The Science of Opera: Stephen Fry and Alan Davies explore physiological effects of great art

Duo hooked up to medical gadgetry to ascertain cause of goose bumps and shivers down the spine.

By Chris Shipman (Content Producer (Social Media and News))

7 August 2013 at 1.19pm | 1 Comment

We’re used to discussing opera as an art form, but a Deloitte Ignite event on 29 September will give us the opportunity to look at it from another perspective: that of scientific enquiry. Stephen Fry and Alan Davies will be joined by Professor Michael Trimble to investigate their mental, emotional and physical reaction to an opera.

Opera virgin and QI panellist Alan was recently taken to The Royal Opera's Simon Boccanegra by Stephen. Both were hooked up with the latest medical gadgetry to record the effects on their bodies of watching Verdi's political masterpiece. 
The Science of Opera aims to explain why we get a rush of blood to the head, goose bumps or shivers down the spine when we are moved by great art. The event is just one of a number throughout the month-long festival celebrating the work of Giuseppe Verdi and Richard Wagner in their bicentenary year.

Tickets for The Science of Opera are now on sale. Find out more about Deloitte Ignite, and the many free events in the festival.

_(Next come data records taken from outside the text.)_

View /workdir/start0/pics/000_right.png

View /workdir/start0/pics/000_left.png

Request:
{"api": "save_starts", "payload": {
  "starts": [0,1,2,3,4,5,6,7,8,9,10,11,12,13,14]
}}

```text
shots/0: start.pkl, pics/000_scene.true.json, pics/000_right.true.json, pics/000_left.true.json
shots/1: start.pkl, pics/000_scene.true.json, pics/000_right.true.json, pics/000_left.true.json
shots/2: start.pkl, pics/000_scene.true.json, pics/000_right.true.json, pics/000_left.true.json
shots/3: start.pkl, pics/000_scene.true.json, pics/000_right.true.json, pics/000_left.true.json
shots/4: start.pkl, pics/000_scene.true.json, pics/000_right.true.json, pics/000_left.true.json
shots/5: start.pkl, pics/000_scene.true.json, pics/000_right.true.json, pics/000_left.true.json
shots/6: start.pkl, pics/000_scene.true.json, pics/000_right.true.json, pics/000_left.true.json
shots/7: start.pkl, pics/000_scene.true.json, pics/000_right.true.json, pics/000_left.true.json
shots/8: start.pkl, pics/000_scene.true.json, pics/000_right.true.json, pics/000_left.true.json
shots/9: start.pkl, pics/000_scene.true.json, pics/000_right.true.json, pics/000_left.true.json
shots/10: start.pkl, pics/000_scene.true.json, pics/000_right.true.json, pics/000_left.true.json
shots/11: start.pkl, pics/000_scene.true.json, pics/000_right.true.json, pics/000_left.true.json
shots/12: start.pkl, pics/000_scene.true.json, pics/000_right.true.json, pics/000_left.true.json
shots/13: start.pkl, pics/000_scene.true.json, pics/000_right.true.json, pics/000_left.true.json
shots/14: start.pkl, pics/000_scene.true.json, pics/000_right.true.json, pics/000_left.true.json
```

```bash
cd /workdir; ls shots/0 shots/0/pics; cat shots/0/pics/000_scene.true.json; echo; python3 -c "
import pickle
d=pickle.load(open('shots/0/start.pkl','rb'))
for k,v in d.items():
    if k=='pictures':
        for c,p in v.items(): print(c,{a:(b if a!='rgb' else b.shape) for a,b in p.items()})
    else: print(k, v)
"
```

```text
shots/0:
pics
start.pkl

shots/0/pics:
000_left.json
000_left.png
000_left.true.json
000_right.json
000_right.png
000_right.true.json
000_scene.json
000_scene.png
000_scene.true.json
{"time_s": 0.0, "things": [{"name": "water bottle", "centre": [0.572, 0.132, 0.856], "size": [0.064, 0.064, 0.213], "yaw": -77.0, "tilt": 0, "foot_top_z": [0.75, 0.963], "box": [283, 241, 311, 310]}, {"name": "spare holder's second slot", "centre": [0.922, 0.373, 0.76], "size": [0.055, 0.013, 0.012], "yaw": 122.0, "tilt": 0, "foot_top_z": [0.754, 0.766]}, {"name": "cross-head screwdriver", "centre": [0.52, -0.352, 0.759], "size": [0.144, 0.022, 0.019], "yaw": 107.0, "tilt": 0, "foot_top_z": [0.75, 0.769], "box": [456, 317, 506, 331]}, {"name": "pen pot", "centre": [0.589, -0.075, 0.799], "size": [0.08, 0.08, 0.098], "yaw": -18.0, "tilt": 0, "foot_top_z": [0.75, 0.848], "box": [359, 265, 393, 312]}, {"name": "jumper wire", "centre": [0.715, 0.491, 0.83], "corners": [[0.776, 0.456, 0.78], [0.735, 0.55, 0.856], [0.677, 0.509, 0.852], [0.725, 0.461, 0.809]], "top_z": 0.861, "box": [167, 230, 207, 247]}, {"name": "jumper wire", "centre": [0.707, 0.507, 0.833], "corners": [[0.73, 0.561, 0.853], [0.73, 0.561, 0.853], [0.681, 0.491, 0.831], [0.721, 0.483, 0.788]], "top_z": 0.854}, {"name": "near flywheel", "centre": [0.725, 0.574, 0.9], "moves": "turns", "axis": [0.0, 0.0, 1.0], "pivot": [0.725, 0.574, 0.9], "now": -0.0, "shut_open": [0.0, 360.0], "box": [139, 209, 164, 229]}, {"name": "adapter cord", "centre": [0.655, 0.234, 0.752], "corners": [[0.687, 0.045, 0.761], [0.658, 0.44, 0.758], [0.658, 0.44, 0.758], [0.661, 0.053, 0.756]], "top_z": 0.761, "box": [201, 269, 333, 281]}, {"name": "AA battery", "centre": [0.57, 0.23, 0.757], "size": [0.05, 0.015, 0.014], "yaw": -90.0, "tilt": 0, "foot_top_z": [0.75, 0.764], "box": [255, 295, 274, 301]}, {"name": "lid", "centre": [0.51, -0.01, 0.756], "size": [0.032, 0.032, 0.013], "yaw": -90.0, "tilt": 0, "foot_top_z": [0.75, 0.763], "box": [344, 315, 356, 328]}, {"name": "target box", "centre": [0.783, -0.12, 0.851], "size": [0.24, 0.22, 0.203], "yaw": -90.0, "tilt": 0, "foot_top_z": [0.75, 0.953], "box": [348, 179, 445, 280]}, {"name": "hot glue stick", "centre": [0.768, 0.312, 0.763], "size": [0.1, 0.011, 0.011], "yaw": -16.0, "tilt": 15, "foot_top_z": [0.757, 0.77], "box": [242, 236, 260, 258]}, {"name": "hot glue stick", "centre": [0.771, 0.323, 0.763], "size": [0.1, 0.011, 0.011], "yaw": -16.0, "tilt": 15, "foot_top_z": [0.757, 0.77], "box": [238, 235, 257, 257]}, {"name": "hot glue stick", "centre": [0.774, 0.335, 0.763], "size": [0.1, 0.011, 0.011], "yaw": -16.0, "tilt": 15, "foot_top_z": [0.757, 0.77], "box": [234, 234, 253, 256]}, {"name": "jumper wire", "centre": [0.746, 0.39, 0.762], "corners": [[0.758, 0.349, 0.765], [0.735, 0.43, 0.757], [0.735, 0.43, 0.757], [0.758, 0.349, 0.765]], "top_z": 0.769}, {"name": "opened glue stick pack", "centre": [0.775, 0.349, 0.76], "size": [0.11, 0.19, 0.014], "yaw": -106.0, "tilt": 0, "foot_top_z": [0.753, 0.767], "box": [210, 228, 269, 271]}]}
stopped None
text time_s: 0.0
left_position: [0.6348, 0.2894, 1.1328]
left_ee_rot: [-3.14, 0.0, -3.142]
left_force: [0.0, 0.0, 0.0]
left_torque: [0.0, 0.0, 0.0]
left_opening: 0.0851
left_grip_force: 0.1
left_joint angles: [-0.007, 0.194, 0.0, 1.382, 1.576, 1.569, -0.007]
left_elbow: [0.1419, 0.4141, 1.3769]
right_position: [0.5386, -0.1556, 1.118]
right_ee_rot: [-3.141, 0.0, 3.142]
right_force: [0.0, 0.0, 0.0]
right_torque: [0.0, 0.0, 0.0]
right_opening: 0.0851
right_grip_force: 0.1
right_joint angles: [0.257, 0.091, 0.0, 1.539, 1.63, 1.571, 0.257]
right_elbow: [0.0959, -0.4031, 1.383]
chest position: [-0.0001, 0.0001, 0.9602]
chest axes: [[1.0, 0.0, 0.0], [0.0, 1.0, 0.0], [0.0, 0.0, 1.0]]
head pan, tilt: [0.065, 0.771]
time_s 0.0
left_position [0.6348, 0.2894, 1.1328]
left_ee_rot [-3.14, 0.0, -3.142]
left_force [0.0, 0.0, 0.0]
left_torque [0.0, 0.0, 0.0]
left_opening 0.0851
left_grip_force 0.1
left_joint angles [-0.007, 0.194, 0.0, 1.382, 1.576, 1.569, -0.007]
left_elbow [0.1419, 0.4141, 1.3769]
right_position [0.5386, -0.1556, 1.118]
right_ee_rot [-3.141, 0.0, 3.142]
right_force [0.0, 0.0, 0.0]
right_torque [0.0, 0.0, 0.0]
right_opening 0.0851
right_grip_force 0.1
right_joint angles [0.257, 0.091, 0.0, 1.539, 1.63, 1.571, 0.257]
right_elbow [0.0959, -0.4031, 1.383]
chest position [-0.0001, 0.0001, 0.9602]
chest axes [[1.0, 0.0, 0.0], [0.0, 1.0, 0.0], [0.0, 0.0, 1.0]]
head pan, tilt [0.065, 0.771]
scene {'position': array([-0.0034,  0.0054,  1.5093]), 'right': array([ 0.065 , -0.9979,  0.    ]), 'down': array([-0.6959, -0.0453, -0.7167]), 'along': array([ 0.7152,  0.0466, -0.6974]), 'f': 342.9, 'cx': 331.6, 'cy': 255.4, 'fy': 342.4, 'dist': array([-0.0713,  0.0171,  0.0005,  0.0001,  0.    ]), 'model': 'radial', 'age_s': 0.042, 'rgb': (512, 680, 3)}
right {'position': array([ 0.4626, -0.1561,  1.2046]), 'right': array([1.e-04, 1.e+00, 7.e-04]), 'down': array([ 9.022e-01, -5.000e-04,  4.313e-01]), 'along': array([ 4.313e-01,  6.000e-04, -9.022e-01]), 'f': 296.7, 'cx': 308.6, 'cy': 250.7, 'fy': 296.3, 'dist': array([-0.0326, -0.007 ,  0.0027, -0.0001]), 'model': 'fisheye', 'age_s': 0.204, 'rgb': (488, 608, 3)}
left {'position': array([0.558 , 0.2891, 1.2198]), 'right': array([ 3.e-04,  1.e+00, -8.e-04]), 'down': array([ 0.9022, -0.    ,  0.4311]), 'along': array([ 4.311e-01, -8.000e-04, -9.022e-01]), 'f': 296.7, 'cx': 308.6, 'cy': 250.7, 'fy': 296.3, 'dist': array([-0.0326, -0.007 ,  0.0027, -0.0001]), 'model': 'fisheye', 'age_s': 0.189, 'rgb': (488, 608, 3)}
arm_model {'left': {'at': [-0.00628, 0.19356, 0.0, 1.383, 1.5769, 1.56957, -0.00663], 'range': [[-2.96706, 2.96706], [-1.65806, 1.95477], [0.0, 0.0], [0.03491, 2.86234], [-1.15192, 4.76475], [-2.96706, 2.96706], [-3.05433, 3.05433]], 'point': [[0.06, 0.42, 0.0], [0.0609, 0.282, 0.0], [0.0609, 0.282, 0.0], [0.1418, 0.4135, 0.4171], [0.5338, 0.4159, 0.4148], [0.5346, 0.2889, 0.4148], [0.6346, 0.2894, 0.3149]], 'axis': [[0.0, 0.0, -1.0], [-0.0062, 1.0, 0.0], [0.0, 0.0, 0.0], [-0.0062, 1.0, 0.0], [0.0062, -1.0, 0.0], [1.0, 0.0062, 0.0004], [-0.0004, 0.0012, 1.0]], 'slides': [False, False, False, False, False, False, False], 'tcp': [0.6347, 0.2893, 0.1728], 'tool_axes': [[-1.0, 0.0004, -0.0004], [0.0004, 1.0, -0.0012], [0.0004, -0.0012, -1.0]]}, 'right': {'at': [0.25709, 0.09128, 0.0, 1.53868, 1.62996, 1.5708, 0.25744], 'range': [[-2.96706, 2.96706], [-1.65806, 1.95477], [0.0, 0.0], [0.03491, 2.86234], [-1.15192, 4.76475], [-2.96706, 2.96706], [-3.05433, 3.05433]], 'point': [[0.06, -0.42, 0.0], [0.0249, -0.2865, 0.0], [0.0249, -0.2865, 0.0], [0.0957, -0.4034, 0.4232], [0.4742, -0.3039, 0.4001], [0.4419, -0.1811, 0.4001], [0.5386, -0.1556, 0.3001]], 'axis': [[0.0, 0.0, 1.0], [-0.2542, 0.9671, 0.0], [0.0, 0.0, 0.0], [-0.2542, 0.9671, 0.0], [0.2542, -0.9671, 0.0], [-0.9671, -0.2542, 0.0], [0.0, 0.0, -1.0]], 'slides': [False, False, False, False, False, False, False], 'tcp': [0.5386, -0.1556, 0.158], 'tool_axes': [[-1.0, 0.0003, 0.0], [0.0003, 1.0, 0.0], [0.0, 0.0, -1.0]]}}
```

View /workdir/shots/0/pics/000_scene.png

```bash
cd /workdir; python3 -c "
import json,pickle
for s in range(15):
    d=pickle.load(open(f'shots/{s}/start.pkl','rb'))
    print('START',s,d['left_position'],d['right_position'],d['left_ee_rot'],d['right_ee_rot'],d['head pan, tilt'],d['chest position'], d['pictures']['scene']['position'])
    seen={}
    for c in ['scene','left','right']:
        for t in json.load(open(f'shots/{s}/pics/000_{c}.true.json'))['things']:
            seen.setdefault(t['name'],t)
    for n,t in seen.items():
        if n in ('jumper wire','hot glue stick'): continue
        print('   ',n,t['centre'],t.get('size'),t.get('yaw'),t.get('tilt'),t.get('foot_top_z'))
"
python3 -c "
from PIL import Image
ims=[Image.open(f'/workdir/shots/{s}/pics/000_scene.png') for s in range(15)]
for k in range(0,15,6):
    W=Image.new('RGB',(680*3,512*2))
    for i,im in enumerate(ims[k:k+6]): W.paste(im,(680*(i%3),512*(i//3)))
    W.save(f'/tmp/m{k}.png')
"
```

By Chris Shipman (Content Producer (Social Media and News))

7 August 2013 at 1.19pm

This article has been categorised Opera and tagged Alan Davies, Deloitte Ignite, medicine, science, Simon Boccanegra, Stephen Fry, The Science of Opera

This article has 1 comment

  1. Steve Connor responded on 8 August 2013 at 12:28am Reply

    I spent most of my younger years hating opera - apart from that Bugs Bunny cartoon with Elmar Fudd sing 'Kill Da Wabbit' to Ride Of The Valkeries. I finally became a convert when I saw Das Rheingold performed by Opera North in 2011. I've also seen Die Walkure and Siegfried and will be seeing Gotterdammerung next year. Each time I got those goosebumps and had to wipe my eyes during the sad bits. I hope the Science of Opera is being televised. I'll be in Manchester on that day.